On dit que la colonne aurait été érigée, ici, par les Romains, en commémoration d’une victoire remportée sur les Helvètes. Je me suis reporté au texte de César : il raconte que la grande émigration des Helvètes, à laquelle il avait résolu de s’opposer, avait franchi la Saône en venant du mont Jura, qu’elle avait remonté le cours du fleuve sur la rive gauche ; qu’ensuite, du consentement des Eduens, elle avait pénétré dans leur territoire, en se dirigeant vers l’ouest. César la surveillait ; mais, manquant de vivres, il se décida à quitter la poursuite de l’ennemi et à rejoindre la capitale des Eduens, Bibracte. Les Helvètes, croyant qu’il fuyait, l’attaquèrent inopinément, et la grande bataille s’engagea. César dit, en propres termes, qu’il était à dix-huit mille pas de Bibracte ; or, c’est, à peu près, la distance qui sépare Cussy d’Autun. La tradition se vérifierait donc et ce serait sur ce point qu’aurait eu lieu la bataille mémorable, premier acte de la guerre qui devait livrer la Gaule à César et à la domination romaine.

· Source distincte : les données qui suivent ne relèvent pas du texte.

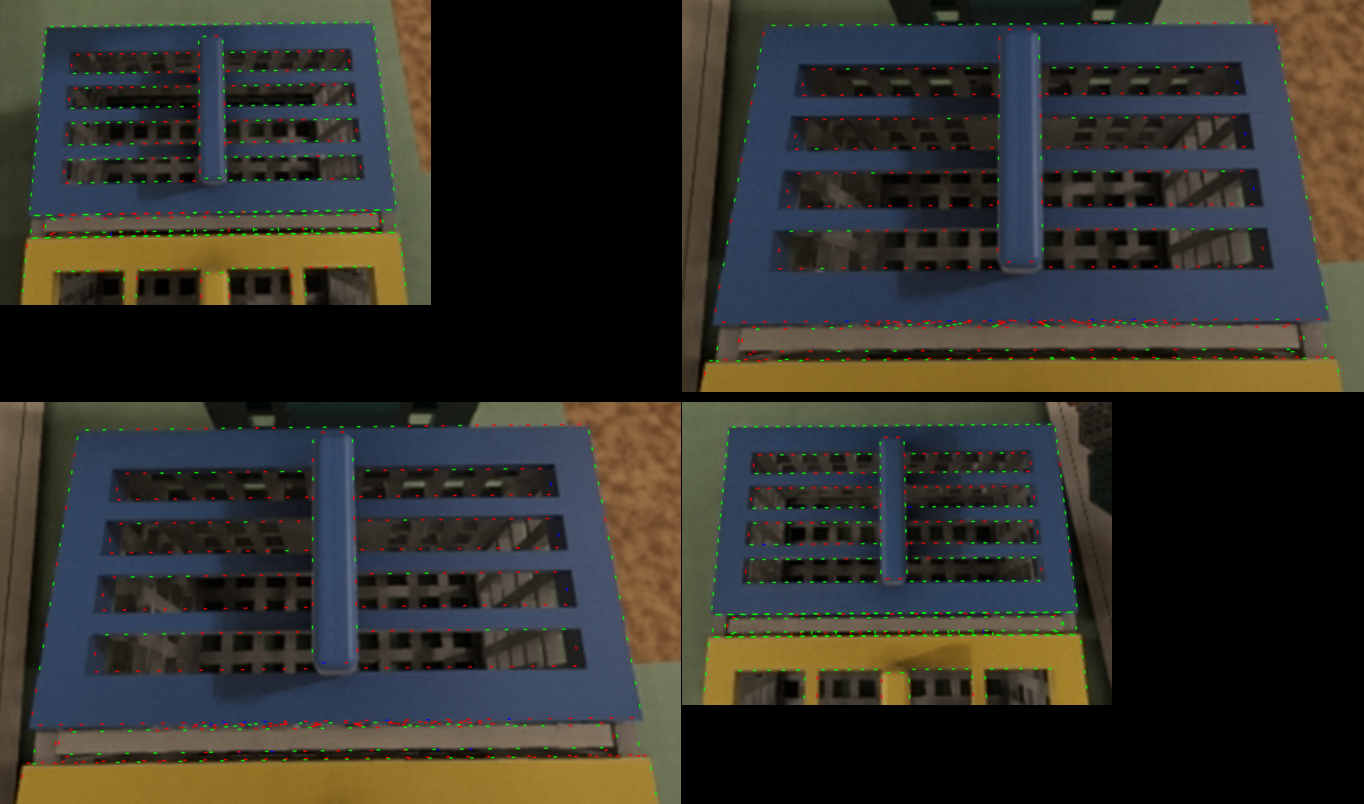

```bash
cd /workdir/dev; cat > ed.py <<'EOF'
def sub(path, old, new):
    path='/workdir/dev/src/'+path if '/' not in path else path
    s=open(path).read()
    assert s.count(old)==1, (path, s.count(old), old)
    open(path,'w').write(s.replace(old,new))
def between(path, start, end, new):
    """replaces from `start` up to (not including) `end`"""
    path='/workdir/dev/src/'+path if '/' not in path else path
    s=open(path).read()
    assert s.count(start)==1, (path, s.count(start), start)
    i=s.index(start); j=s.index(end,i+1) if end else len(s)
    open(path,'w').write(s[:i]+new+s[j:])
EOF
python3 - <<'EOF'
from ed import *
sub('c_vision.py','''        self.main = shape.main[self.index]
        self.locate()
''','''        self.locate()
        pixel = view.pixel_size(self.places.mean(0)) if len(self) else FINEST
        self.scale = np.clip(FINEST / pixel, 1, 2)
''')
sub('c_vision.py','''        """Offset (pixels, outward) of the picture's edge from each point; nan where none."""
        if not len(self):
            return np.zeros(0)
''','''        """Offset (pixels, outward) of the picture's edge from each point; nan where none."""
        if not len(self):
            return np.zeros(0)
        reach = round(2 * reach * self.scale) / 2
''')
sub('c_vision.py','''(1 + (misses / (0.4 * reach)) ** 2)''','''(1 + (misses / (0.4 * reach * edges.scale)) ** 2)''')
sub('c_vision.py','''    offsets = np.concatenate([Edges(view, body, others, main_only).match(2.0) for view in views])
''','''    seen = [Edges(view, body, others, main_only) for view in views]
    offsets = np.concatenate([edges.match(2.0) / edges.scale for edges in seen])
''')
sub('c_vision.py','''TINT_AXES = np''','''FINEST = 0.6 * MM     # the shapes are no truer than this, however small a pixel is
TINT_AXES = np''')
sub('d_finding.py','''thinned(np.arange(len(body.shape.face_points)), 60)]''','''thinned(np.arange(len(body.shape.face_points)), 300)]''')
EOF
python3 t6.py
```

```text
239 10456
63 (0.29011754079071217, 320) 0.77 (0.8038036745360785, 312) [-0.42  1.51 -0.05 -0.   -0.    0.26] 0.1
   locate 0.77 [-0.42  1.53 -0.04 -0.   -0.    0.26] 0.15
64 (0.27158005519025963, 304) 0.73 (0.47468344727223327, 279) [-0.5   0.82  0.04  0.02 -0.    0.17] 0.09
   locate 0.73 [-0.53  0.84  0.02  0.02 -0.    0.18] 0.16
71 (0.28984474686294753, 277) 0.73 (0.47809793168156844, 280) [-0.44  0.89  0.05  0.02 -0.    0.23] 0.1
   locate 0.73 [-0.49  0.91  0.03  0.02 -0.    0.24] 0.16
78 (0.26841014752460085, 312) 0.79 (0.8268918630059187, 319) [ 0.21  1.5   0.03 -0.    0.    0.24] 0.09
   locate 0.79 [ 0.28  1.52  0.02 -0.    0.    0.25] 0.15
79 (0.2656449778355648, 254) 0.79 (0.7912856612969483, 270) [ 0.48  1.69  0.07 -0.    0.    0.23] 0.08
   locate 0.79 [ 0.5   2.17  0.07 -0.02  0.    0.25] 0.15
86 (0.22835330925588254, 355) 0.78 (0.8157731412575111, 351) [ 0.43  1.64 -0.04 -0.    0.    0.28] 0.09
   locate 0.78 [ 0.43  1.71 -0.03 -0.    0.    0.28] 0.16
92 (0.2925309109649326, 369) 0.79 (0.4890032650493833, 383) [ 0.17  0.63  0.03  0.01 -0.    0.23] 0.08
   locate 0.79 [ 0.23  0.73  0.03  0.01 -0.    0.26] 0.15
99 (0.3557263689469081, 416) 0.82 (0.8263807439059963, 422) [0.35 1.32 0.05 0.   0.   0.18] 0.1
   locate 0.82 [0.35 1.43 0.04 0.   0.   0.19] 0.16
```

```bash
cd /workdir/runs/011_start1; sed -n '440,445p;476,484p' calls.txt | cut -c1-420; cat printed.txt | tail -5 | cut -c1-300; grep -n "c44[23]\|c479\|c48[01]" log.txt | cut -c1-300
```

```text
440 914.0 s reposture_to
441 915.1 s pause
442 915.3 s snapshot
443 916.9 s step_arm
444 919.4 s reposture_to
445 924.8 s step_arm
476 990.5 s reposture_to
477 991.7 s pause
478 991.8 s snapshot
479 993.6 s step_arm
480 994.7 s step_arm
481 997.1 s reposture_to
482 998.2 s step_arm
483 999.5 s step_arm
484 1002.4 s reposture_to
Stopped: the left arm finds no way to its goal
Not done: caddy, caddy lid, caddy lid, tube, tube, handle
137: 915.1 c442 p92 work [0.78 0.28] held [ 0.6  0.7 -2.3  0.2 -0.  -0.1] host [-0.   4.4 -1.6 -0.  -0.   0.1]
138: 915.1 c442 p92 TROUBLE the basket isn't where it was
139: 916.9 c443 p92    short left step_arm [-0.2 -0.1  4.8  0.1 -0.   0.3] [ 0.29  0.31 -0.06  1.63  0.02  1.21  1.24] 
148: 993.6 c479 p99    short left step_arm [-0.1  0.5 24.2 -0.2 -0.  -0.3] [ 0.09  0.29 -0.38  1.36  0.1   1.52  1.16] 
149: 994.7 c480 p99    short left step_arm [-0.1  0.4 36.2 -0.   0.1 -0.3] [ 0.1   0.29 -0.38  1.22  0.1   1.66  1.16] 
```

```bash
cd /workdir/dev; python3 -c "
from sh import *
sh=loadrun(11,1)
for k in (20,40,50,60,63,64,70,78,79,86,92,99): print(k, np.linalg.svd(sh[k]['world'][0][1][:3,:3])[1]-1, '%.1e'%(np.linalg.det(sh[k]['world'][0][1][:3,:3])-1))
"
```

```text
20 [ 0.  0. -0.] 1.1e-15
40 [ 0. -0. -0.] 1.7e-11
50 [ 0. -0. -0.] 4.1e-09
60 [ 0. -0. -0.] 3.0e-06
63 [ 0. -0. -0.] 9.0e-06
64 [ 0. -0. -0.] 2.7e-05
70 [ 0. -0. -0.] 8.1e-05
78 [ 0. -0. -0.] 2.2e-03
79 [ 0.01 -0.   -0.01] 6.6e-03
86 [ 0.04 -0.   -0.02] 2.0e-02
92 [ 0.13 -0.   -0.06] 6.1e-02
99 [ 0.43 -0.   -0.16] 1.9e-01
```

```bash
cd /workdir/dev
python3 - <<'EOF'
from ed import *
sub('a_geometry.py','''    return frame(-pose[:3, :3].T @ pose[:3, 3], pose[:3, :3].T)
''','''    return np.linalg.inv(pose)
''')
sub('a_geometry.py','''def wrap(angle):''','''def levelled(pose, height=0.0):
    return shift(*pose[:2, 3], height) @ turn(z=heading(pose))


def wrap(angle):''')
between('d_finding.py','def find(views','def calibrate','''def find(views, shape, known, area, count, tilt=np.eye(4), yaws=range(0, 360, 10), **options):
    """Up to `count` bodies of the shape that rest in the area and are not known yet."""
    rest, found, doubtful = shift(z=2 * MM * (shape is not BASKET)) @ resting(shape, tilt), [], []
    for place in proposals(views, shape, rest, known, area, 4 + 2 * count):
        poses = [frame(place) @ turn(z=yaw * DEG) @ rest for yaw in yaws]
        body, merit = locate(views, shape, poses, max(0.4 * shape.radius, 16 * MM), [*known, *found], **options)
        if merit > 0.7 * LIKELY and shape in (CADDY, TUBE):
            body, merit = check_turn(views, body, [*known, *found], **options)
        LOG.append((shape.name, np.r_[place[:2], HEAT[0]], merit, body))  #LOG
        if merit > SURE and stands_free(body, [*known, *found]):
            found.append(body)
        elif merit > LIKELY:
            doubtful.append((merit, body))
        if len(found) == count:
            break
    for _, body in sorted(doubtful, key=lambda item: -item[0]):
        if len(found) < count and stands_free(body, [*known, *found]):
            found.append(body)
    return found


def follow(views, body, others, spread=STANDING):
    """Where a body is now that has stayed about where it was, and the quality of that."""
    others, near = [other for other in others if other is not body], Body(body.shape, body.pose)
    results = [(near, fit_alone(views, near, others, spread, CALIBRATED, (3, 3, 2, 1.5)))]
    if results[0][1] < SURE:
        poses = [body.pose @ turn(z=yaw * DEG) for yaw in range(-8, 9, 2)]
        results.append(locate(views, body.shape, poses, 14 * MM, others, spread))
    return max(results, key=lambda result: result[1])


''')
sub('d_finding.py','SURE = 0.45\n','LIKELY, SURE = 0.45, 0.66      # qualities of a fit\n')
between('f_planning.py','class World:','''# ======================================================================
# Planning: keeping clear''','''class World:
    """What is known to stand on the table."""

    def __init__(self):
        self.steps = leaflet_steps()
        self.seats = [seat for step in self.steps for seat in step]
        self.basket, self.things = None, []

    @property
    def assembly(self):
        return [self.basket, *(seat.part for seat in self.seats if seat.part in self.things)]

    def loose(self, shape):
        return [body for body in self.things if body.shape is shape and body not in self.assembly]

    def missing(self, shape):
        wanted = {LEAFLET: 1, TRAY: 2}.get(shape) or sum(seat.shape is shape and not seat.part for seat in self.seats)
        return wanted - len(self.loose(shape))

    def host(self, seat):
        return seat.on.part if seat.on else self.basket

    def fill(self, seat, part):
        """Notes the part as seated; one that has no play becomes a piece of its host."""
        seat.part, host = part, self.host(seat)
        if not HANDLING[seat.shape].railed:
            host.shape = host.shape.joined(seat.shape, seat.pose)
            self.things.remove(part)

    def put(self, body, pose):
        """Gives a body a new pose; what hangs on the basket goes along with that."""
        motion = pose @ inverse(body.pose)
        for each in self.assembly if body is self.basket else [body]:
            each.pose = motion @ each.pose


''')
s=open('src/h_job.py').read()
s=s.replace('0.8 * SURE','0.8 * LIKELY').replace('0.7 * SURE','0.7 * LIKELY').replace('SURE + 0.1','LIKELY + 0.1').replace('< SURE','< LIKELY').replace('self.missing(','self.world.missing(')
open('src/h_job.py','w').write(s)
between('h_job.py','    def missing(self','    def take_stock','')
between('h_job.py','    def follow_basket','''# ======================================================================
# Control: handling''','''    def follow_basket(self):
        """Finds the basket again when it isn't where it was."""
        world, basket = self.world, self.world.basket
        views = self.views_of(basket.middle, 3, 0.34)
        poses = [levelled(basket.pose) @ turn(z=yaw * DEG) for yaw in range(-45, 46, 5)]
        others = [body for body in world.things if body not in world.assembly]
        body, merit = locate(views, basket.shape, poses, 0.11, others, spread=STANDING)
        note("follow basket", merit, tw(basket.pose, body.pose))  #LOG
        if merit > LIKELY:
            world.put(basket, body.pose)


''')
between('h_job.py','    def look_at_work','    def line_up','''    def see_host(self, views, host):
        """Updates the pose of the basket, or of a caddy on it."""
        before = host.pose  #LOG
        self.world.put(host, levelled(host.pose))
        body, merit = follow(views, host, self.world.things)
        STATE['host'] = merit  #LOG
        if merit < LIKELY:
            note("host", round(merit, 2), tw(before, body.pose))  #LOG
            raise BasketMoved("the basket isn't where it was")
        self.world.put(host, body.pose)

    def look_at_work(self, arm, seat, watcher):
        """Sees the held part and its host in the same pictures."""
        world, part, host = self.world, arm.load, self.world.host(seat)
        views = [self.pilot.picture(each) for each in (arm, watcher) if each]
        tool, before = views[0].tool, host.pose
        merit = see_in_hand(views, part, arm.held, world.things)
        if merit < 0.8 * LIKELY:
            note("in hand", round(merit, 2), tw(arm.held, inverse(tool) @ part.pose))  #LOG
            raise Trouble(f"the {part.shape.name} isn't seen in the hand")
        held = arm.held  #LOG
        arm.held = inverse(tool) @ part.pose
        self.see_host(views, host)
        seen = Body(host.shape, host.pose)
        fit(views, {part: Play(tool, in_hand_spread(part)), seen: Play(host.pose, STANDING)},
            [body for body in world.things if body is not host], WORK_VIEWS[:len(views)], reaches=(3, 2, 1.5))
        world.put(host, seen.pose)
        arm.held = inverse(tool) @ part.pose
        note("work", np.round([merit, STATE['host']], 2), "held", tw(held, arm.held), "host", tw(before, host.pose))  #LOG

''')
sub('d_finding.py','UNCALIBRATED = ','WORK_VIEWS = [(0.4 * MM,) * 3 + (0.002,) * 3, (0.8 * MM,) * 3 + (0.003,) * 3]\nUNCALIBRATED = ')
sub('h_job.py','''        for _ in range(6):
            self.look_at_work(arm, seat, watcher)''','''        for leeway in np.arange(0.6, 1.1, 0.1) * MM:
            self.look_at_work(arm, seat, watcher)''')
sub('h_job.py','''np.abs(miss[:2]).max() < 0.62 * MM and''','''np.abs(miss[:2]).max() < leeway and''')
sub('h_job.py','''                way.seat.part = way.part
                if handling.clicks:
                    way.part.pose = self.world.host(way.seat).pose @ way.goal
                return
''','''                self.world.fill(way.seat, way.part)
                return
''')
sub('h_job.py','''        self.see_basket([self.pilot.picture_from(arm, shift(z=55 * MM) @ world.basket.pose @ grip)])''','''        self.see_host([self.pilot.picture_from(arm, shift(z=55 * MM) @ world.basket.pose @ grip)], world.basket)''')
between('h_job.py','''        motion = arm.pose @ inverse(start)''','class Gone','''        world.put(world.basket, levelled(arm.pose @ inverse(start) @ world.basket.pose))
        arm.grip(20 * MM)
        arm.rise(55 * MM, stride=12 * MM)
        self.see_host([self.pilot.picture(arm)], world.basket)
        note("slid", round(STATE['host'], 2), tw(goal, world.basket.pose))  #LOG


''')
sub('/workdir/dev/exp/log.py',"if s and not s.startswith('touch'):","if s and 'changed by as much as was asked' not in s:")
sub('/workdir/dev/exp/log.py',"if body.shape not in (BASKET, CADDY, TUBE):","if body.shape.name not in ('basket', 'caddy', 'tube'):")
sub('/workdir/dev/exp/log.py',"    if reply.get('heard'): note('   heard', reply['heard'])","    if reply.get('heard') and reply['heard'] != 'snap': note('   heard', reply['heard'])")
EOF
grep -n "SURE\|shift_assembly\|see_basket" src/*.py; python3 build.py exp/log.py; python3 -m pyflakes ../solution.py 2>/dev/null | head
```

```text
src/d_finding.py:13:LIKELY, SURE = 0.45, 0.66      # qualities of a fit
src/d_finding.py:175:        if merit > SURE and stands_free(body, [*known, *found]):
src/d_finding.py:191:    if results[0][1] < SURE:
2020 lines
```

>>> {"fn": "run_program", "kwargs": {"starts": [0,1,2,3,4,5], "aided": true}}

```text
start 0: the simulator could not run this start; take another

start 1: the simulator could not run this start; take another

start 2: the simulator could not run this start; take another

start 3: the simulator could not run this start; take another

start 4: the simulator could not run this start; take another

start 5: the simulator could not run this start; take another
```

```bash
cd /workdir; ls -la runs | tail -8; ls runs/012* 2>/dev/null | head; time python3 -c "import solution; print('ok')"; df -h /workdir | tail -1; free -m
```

Le cirque et le circuit s’achèvent. La grande guerre a commencé- ici, et elle s’est terminée là-bas, à Alésia. Voilà le vrai point central, le nœud historique et géographique du pays. Il suffit, d’ailleurs, d’achever l’excursion pour s’en convaincre.

En quittant Cussy, un dernier effort nous porte au gradin le plus élevé de l’immense ceinture dont nous venons de parcourir le diamètre. La région a pris, tout à coup, un aspect grave, austère, presque pénible. Le plateau qui sépare les deux versans, celui de l’Océan, à l’ouest de la Loire, et celui de la Méditerranée, à l’est, par le Rhône, n’est qu’un désert aride et nu ; ce sont les Grands Chaumes, où l’herbe pousse à peine. De vastes étendues sans un arbre, sans une maison, sans un champ cultivé ; à peine, au loin, la silhouette d’un berger veillant sur un mince troupeau. Lentement, sous le soleil implacable, et par la route rôtie et sèche, nous montons au sommet. Une auberge en ruine se nomme Bel-Air.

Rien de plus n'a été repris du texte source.